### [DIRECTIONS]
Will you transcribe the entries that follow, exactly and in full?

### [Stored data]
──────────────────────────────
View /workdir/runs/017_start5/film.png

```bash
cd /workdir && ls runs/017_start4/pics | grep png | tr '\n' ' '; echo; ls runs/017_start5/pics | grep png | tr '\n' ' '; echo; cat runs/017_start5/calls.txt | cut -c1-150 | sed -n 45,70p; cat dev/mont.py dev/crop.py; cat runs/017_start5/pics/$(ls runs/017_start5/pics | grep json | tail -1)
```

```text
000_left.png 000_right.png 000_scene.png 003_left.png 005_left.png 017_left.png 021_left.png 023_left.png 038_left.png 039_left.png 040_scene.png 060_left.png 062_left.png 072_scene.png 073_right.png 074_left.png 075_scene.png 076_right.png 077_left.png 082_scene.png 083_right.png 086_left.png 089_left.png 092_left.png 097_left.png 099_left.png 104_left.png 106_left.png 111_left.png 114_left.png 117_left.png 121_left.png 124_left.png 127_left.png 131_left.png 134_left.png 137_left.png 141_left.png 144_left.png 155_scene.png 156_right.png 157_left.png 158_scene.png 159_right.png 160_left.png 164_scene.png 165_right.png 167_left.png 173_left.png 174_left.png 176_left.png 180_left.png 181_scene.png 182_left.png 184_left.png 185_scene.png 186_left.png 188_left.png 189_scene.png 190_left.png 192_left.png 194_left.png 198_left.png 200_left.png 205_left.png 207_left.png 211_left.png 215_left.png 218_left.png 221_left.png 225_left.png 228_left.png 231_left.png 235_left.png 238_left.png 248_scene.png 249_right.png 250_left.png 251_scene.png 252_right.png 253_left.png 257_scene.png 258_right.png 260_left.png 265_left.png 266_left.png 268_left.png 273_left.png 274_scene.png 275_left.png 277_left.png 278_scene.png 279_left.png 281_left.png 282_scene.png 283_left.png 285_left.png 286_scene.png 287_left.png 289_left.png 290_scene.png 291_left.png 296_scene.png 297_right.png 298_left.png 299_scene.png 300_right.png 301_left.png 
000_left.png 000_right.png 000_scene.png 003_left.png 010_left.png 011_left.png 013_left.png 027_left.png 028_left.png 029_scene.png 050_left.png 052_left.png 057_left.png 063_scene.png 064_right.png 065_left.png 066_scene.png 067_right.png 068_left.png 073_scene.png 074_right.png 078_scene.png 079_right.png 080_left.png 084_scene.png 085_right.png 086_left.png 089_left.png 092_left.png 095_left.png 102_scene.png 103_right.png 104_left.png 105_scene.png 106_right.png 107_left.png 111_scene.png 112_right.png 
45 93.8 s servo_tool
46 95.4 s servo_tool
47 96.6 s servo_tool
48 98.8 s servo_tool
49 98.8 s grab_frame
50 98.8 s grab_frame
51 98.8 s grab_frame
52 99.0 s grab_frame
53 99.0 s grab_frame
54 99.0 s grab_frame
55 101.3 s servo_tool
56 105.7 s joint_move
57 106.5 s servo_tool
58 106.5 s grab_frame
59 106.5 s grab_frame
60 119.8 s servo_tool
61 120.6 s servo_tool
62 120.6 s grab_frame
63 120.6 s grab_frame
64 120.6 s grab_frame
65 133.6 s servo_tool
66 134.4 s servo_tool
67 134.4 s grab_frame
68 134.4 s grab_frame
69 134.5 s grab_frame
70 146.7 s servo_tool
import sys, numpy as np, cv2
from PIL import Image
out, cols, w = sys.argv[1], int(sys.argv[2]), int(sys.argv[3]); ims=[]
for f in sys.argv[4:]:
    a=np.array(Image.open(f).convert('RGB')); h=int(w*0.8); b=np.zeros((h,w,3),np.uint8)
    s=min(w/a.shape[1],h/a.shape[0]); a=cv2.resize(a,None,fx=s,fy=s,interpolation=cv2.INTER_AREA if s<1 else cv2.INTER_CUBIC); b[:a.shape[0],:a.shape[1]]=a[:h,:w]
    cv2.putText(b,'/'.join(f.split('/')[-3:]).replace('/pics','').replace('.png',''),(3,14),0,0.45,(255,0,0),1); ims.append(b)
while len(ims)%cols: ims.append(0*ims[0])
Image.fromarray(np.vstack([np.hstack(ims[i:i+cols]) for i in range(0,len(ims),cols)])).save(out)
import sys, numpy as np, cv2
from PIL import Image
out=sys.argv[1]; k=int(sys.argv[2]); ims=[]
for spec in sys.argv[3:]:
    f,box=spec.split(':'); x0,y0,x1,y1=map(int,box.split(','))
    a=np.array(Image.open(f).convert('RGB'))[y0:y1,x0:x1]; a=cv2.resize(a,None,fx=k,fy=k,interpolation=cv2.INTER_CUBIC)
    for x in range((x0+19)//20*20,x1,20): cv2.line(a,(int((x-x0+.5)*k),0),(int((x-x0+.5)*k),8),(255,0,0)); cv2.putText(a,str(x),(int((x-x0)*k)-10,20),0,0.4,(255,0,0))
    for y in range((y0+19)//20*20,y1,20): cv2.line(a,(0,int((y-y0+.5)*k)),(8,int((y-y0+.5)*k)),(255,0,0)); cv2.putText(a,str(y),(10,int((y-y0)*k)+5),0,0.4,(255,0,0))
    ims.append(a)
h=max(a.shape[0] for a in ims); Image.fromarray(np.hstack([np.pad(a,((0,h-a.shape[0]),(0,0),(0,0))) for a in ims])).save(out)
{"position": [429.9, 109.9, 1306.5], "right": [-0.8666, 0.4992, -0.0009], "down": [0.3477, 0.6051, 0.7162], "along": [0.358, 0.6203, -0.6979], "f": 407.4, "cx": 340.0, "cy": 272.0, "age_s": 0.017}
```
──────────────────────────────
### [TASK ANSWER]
View /workdir/runs/017_start5/film.png

```bash
cd /workdir && ls runs/017_start4/pics | grep png | tr '\n' ' '; echo; ls runs/017_start5/pics | grep png | tr '\n' ' '; echo; cat runs/017_start5/calls.txt | cut -c1-150 | sed -n 45,70p; cat dev/mont.py dev/crop.py; cat runs/017_start5/pics/$(ls runs/017_start5/pics | grep json | tail -1)
```

```text
000_left.png 000_right.png 000_scene.png 003_left.png 005_left.png 017_left.png 021_left.png 023_left.png 038_left.png 039_left.png 040_scene.png 060_left.png 062_left.png 072_scene.png 073_right.png 074_left.png 075_scene.png 076_right.png 077_left.png 082_scene.png 083_right.png 086_left.png 089_left.png 092_left.png 097_left.png 099_left.png 104_left.png 106_left.png 111_left.png 114_left.png 117_left.png 121_left.png 124_left.png 127_left.png 131_left.png 134_left.png 137_left.png 141_left.png 144_left.png 155_scene.png 156_right.png 157_left.png 158_scene.png 159_right.png 160_left.png 164_scene.png 165_right.png 167_left.png 173_left.png 174_left.png 176_left.png 180_left.png 181_scene.png 182_left.png 184_left.png 185_scene.png 186_left.png 188_left.png 189_scene.png 190_left.png 192_left.png 194_left.png 198_left.png 200_left.png 205_left.png 207_left.png 211_left.png 215_left.png 218_left.png 221_left.png 225_left.png 228_left.png 231_left.png 235_left.png 238_left.png 248_scene.png 249_right.png 250_left.png 251_scene.png 252_right.png 253_left.png 257_scene.png 258_right.png 260_left.png 265_left.png 266_left.png 268_left.png 273_left.png 274_scene.png 275_left.png 277_left.png 278_scene.png 279_left.png 281_left.png 282_scene.png 283_left.png 285_left.png 286_scene.png 287_left.png 289_left.png 290_scene.png 291_left.png 296_scene.png 297_right.png 298_left.png 299_scene.png 300_right.png 301_left.png 
000_left.png 000_right.png 000_scene.png 003_left.png 010_left.png 011_left.png 013_left.png 027_left.png 028_left.png 029_scene.png 050_left.png 052_left.png 057_left.png 063_scene.png 064_right.png 065_left.png 066_scene.png 067_right.png 068_left.png 073_scene.png 074_right.png 078_scene.png 079_right.png 080_left.png 084_scene.png 085_right.png 086_left.png 089_left.png 092_left.png 095_left.png 102_scene.png 103_right.png 104_left.png 105_scene.png 106_right.png 107_left.png 111_scene.png 112_right.png 
45 93.8 s servo_tool
46 95.4 s servo_tool
47 96.6 s servo_tool
48 98.8 s servo_tool
49 98.8 s grab_frame
50 98.8 s grab_frame
51 98.8 s grab_frame
52 99.0 s grab_frame
53 99.0 s grab_frame
54 99.0 s grab_frame
55 101.3 s servo_tool
56 105.7 s joint_move
57 106.5 s servo_tool
58 106.5 s grab_frame
59 106.5 s grab_frame
60 119.8 s servo_tool
61 120.6 s servo_tool
62 120.6 s grab_frame
63 120.6 s grab_frame
64 120.6 s grab_frame
65 133.6 s servo_tool
66 134.4 s servo_tool
67 134.4 s grab_frame
68 134.4 s grab_frame
69 134.5 s grab_frame
70 146.7 s servo_tool
import sys, numpy as np, cv2
from PIL import Image
out, cols, w = sys.argv[1], int(sys.argv[2]), int(sys.argv[3]); ims=[]
for f in sys.argv[4:]:
    a=np.array(Image.open(f).convert('RGB')); h=int(w*0.8); b=np.zeros((h,w,3),np.uint8)
    s=min(w/a.shape[1],h/a.shape[0]); a=cv2.resize(a,None,fx=s,fy=s,interpolation=cv2.INTER_AREA if s<1 else cv2.INTER_CUBIC); b[:a.shape[0],:a.shape[1]]=a[:h,:w]
    cv2.putText(b,'/'.join(f.split('/')[-3:]).replace('/pics','').replace('.png',''),(3,14),0,0.45,(255,0,0),1); ims.append(b)
while len(ims)%cols: ims.append(0*ims[0])
Image.fromarray(np.vstack([np.hstack(ims[i:i+cols]) for i in range(0,len(ims),cols)])).save(out)
import sys, numpy as np, cv2
from PIL import Image
out=sys.argv[1]; k=int(sys.argv[2]); ims=[]
for spec in sys.argv[3:]:
    f,box=spec.split(':'); x0,y0,x1,y1=map(int,box.split(','))
    a=np.array(Image.open(f).convert('RGB'))[y0:y1,x0:x1]; a=cv2.resize(a,None,fx=k,fy=k,interpolation=cv2.INTER_CUBIC)
    for x in range((x0+19)//20*20,x1,20): cv2.line(a,(int((x-x0+.5)*k),0),(int((x-x0+.5)*k),8),(255,0,0)); cv2.putText(a,str(x),(int((x-x0)*k)-10,20),0,0.4,(255,0,0))
    for y in range((y0+19)//20*20,y1,20): cv2.line(a,(0,int((y-y0+.5)*k)),(8,int((y-y0+.5)*k)),(255,0,0)); cv2.putText(a,str(y),(10,int((y-y0)*k)+5),0,0.4,(255,0,0))
    ims.append(a)
h=max(a.shape[0] for a in ims); Image.fromarray(np.hstack([np.pad(a,((0,h-a.shape[0]),(0,0),(0,0))) for a in ims])).save(out)
{"position": [429.9, 109.9, 1306.5], "right": [-0.8666, 0.4992, -0.0009], "down": [0.3477, 0.6051, 0.7162], "along": [0.358, 0.6203, -0.6979], "f": 407.4, "cx": 340.0, "cy": 272.0, "age_s": 0.017}
```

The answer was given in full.